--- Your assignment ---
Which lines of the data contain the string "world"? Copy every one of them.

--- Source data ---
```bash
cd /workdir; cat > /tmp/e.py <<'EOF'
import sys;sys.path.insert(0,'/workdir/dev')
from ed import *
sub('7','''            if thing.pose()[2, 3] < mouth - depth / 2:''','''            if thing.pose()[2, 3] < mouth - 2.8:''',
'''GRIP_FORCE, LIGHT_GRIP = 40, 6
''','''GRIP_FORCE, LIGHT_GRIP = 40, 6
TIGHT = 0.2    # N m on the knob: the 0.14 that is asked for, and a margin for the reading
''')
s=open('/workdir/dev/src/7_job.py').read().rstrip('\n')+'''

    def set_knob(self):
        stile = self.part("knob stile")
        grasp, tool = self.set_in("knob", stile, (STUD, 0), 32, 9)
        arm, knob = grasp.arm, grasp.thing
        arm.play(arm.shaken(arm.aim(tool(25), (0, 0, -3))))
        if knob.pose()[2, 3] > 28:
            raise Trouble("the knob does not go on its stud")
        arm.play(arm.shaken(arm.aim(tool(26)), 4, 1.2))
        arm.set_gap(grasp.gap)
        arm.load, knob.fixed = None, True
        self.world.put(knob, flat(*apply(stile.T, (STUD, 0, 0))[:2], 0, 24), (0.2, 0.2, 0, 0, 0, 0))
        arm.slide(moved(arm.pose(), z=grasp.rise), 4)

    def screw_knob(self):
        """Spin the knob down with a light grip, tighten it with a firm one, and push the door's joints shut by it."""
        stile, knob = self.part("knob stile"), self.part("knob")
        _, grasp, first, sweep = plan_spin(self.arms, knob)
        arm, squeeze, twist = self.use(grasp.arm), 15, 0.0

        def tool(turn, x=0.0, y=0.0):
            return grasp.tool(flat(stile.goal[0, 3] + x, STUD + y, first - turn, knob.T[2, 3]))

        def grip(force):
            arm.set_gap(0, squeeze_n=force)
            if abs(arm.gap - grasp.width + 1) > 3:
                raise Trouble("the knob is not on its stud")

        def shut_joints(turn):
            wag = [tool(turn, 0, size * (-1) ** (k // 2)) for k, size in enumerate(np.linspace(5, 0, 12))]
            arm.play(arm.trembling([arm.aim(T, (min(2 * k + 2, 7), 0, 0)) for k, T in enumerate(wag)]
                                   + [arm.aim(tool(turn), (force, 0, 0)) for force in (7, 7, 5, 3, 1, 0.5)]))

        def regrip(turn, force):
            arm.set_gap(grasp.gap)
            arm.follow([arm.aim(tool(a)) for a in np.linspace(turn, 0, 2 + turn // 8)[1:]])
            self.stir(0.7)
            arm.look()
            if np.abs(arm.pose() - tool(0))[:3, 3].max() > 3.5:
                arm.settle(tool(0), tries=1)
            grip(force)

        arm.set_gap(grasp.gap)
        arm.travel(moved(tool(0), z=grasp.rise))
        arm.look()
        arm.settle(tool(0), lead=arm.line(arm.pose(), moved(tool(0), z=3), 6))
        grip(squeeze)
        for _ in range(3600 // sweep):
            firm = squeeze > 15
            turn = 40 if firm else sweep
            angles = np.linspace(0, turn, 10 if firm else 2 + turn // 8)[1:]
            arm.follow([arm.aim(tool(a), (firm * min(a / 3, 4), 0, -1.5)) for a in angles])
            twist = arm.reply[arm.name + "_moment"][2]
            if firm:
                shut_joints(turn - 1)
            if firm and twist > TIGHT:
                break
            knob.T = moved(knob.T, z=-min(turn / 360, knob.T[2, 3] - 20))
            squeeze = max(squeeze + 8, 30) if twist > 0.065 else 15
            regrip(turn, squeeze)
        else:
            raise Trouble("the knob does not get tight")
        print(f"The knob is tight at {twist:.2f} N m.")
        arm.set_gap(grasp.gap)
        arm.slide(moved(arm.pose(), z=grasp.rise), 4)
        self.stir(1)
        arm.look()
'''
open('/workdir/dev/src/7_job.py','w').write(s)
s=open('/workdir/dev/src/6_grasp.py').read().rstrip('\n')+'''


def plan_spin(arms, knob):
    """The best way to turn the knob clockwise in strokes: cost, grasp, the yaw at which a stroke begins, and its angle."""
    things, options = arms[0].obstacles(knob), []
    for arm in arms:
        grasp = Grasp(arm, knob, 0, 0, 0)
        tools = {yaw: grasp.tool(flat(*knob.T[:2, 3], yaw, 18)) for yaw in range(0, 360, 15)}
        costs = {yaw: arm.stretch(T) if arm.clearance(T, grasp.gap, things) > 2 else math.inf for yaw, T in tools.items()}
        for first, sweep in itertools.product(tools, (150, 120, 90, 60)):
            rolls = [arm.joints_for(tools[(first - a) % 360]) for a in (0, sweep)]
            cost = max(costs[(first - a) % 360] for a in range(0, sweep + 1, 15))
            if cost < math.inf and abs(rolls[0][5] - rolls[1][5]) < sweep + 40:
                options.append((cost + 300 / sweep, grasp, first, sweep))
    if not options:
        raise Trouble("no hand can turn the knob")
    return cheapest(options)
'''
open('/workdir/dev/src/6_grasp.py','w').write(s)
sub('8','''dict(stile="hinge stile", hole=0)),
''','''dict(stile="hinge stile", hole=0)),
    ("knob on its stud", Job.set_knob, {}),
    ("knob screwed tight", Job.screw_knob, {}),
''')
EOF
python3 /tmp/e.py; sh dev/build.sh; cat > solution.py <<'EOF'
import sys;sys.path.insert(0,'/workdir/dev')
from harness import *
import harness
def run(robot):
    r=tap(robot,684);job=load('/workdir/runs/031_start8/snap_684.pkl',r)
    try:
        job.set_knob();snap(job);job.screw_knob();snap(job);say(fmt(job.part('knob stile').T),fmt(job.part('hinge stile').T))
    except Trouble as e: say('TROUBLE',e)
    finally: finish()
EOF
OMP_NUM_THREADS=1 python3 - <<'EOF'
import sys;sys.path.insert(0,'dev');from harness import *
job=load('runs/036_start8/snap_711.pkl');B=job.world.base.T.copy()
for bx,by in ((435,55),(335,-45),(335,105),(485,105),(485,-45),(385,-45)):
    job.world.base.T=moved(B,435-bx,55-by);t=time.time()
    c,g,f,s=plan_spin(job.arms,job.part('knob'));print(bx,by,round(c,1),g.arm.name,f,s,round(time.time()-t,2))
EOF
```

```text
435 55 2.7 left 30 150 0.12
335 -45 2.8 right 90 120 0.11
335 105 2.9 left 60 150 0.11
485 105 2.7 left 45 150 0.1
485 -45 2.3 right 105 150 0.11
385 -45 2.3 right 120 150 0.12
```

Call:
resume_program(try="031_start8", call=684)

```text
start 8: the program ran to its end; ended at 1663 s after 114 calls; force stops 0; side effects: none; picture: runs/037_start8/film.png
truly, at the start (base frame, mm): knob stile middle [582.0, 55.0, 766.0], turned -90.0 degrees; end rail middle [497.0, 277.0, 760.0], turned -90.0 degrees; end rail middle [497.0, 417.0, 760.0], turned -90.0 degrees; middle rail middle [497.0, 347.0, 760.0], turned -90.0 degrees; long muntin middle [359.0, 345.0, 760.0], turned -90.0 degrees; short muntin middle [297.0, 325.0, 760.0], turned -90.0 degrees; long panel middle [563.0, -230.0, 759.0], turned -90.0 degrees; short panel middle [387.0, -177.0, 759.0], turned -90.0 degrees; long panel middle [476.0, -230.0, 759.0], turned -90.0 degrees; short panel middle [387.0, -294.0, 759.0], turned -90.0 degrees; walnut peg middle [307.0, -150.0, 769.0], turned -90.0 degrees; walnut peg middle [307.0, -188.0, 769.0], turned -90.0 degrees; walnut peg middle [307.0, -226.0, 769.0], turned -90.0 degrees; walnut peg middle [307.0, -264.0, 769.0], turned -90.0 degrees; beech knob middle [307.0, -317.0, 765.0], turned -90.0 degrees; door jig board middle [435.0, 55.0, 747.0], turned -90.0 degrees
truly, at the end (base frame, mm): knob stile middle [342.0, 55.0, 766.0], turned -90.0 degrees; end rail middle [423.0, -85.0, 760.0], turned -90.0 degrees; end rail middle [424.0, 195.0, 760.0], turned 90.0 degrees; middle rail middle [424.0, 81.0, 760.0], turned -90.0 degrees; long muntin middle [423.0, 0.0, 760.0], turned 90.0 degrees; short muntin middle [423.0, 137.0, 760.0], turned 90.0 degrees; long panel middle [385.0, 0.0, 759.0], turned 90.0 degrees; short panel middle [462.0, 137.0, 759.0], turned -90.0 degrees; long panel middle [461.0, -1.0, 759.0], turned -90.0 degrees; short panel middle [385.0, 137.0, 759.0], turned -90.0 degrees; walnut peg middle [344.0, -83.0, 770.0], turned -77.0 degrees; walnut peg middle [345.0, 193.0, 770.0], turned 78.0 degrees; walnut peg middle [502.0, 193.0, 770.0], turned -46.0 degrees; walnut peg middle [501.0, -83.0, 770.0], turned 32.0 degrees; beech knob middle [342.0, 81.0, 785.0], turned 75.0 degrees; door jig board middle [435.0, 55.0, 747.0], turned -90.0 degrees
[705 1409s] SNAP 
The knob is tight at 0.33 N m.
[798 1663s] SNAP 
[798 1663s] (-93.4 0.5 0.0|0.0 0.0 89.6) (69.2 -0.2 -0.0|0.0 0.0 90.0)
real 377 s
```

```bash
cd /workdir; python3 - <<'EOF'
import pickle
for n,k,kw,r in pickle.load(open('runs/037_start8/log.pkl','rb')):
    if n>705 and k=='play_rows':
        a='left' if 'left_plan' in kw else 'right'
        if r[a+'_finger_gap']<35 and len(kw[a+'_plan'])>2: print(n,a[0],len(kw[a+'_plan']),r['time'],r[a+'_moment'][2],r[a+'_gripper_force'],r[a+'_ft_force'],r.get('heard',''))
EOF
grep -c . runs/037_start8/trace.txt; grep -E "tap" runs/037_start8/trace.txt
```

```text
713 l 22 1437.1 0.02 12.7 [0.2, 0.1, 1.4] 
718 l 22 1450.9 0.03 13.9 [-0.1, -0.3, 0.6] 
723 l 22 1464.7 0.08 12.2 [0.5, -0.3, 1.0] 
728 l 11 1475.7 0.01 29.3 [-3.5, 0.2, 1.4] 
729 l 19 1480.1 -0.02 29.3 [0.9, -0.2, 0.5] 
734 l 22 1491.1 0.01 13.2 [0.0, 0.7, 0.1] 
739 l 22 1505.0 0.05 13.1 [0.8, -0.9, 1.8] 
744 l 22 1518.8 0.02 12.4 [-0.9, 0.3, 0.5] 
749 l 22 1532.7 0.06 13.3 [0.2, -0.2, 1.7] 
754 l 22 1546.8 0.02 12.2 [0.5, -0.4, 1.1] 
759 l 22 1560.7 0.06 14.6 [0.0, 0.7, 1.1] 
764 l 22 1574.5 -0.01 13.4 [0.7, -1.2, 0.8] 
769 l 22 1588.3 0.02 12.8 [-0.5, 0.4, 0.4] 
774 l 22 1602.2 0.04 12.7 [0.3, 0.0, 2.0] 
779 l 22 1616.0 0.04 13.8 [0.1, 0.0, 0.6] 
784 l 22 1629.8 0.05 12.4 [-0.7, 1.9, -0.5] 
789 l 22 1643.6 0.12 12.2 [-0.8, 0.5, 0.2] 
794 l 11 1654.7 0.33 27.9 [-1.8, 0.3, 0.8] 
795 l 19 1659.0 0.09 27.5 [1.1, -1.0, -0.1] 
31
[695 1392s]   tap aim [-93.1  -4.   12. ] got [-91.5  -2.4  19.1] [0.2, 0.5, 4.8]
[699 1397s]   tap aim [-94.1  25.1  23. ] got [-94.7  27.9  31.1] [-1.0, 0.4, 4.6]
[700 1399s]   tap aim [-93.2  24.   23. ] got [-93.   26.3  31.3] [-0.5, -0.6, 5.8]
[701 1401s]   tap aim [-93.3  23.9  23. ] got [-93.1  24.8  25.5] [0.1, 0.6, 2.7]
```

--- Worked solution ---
        self.world.put(knob, flat(*apply(stile.T, (STUD, 0, 0))[:2], 0, 24), (0.2, 0.2, 0, 0, 0, 0))
job=load('runs/036_start8/snap_711.pkl');B=job.world.base.T.copy()
    job.world.base.T=moved(B,435-bx,55-by);t=time.time()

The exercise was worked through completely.